После того как под многообещающим воздействием этого могучего разума шайка преобразилась, жителей стали грабить и обворовывать с большим искусством: преступники теперь знали, что, когда они тянут из чужого кармана часы, в действие вступают законы равновесия, законы физики, математики и смежных наук; последователи теории слепца как будто руководствовались «Учебником престидижитации» Роре, оставив властям устаревший, бог знает кем написанный труд «Искусство кражи».
Сообщество процветало у всех на глазах, тогда как у его президента глаз-то и не было — подобная независимость от органов чувств лишний раз доказывает бессмертие души. И вот однажды Пинто Монтейро и его секретарь, вооруженный всеми списками, отчетами и ведомостями, предстали перед начальником полиции Фортунато де Брито.

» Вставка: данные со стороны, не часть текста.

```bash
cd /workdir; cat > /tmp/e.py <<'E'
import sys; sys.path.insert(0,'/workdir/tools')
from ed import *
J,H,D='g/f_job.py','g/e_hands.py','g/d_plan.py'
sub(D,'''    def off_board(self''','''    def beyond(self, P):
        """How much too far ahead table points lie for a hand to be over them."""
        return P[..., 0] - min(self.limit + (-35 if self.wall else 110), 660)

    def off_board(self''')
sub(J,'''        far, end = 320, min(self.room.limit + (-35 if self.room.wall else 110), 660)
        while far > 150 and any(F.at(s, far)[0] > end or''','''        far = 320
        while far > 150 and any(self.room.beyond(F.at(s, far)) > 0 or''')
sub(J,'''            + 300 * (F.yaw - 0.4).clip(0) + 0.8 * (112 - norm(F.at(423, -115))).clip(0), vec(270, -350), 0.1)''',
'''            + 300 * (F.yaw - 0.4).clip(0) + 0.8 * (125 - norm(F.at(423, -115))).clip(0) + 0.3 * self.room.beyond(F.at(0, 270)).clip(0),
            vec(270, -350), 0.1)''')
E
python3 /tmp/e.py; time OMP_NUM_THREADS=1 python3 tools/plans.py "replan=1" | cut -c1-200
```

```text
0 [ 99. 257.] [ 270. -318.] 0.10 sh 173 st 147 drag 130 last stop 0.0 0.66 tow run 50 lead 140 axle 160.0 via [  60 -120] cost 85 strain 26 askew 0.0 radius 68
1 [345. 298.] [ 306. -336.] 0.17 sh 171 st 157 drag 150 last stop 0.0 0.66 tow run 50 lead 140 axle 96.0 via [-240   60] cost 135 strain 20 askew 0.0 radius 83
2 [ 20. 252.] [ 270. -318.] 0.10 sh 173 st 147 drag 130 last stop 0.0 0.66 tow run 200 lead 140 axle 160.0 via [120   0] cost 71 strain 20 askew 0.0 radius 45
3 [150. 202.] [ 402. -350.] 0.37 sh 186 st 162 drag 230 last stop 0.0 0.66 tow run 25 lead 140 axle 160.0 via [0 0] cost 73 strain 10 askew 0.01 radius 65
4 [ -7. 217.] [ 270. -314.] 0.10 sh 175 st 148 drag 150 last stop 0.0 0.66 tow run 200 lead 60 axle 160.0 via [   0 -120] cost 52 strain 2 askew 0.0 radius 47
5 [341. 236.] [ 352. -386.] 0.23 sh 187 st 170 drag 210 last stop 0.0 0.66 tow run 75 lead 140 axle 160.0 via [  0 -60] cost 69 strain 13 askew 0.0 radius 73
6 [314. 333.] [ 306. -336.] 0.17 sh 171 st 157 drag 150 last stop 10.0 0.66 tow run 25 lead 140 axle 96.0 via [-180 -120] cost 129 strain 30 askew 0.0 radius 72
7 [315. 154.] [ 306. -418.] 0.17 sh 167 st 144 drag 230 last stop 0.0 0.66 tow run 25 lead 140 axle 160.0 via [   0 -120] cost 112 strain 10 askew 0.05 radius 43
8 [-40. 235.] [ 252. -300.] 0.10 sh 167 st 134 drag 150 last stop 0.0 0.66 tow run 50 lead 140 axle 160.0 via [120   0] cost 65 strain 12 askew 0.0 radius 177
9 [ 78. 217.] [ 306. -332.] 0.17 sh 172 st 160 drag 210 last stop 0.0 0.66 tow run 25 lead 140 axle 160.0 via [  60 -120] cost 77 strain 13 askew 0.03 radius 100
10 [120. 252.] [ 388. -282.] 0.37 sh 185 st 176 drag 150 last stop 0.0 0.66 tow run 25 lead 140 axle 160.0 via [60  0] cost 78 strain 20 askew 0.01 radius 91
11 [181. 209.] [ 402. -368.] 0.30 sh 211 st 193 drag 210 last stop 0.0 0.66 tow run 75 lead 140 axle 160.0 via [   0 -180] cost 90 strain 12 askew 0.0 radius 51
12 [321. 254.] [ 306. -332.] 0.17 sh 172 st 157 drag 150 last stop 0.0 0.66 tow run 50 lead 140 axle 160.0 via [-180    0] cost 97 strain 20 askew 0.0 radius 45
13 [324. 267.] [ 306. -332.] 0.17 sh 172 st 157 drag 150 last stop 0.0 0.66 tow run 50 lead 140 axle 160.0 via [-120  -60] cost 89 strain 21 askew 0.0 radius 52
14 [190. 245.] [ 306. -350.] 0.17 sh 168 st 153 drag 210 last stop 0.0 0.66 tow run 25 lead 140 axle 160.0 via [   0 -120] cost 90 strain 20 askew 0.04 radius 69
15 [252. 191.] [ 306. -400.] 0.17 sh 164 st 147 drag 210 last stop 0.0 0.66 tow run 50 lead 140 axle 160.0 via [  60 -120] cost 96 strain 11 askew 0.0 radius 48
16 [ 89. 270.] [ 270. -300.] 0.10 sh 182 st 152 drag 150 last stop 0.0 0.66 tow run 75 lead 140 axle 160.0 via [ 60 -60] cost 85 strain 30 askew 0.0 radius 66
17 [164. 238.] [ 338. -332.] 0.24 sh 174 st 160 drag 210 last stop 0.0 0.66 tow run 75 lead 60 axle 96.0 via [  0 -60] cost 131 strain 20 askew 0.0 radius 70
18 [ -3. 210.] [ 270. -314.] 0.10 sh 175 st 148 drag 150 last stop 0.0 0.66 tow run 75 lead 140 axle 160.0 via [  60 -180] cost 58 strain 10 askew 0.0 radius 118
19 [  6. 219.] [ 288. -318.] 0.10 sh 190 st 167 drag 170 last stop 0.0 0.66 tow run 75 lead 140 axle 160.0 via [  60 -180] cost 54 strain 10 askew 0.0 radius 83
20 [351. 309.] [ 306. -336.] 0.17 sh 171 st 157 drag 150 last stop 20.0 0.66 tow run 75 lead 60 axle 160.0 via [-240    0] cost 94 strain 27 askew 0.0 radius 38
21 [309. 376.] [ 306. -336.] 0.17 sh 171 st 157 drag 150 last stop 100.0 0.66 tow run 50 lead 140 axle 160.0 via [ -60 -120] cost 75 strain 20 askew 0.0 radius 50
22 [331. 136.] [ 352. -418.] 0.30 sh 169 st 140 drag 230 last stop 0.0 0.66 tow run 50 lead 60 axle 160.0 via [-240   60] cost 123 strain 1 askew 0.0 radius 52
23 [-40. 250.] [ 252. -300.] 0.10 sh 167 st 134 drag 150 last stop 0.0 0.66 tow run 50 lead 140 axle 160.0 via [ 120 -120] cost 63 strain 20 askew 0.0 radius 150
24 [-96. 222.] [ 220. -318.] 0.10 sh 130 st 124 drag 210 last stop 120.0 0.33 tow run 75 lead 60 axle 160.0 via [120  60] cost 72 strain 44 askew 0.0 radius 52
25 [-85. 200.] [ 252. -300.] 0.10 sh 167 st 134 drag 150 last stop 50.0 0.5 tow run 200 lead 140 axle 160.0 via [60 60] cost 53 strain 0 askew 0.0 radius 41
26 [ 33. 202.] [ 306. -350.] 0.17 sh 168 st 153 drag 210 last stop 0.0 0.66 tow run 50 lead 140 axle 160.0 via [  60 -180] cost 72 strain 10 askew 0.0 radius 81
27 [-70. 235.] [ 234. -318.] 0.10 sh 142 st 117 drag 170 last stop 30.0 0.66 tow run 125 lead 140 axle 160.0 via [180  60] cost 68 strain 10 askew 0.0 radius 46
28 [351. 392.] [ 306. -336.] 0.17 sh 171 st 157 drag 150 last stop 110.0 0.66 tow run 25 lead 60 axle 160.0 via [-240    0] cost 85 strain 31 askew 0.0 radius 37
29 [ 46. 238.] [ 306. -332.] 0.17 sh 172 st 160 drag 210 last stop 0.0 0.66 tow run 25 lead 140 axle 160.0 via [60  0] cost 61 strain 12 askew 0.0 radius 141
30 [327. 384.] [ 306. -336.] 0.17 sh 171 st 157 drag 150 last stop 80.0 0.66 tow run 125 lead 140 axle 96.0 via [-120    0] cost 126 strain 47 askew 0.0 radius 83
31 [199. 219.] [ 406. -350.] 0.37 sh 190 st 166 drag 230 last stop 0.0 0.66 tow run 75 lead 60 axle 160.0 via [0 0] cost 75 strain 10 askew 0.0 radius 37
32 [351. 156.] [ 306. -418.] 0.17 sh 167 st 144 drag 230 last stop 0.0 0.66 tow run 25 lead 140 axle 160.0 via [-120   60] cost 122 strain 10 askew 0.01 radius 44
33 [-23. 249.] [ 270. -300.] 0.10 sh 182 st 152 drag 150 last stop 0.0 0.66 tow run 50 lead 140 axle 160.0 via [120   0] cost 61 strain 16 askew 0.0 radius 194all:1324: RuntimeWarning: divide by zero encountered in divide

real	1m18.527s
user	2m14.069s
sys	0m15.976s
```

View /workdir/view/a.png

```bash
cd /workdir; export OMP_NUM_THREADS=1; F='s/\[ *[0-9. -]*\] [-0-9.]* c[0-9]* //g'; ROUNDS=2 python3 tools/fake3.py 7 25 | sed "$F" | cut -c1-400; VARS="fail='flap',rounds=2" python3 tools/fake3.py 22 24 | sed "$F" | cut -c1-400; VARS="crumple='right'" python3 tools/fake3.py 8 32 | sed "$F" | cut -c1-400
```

Так человеческая порядочность была принесена на алтарь искоренения преступности. Восстанавливая попранную мораль, современные Кодры[110] и Курции[111] решились на это.
Начальник полиции принял предложения Пинто Монтейро, который собирался, сохраняя доверие членов банды, доносить о времени и месте предполагаемых преступлений, буде его сведения вызовут у полиции интерес и внимание. Слепец рассказал Фортунато о том, как действует полицейский аппарат во Франции, дал ему несколько дельных советов и обещал оказать содействие в сфере, которая только еще осваивалась бразильскими полицейскими, — в сфере политического шпионажа.
Его коварство принесло свои плоды. Самые гнусные жулики отправились за решетку, но тех, кто был похитрее, президент сохранил, чтобы до срока ни у кого не возникло никаких подозрений, «ибо надлежит быть и разногласиям между вами...» — сказано в Писании[112].
Таким образом, слепец получал жалованье из правительственных фондов как тайный агент, а в качестве президента «Общества обездоленных» претендовал на пятую часть доходов от награбленного, не считая «кормовых денег» за президентство.
Так продолжалось пять лет; двойной ренты слепцу с избытком хватало на прожитие; когда же к жалованью доносчика и агента прибавились гонорары шпиона, состояние Монтейро, естественно, увеличилось.
Тогда он возобновил свои давние знакомства и на тайных политических собраниях стал произносить со скорбным величием Велизария[113], победителя гуннов, пламенные речи, показывая свои незрячие глаза, — глаза жертвы военного деспотизма.
Правительству стало известно, что Пинто Монтейро мечтает о Кромвелях, при которых сам он намерен играть роль Мильтона. Сравнение могло бы показаться скромным, если бы не было таким кровавым. Вскормленное тапиокой и ананасами, мудрое бразильское правительство догадалось, что голове императора дона Педро II[114] грозит опасность. Пожалуй, готова была повториться трагедия Карла Стюарта[115].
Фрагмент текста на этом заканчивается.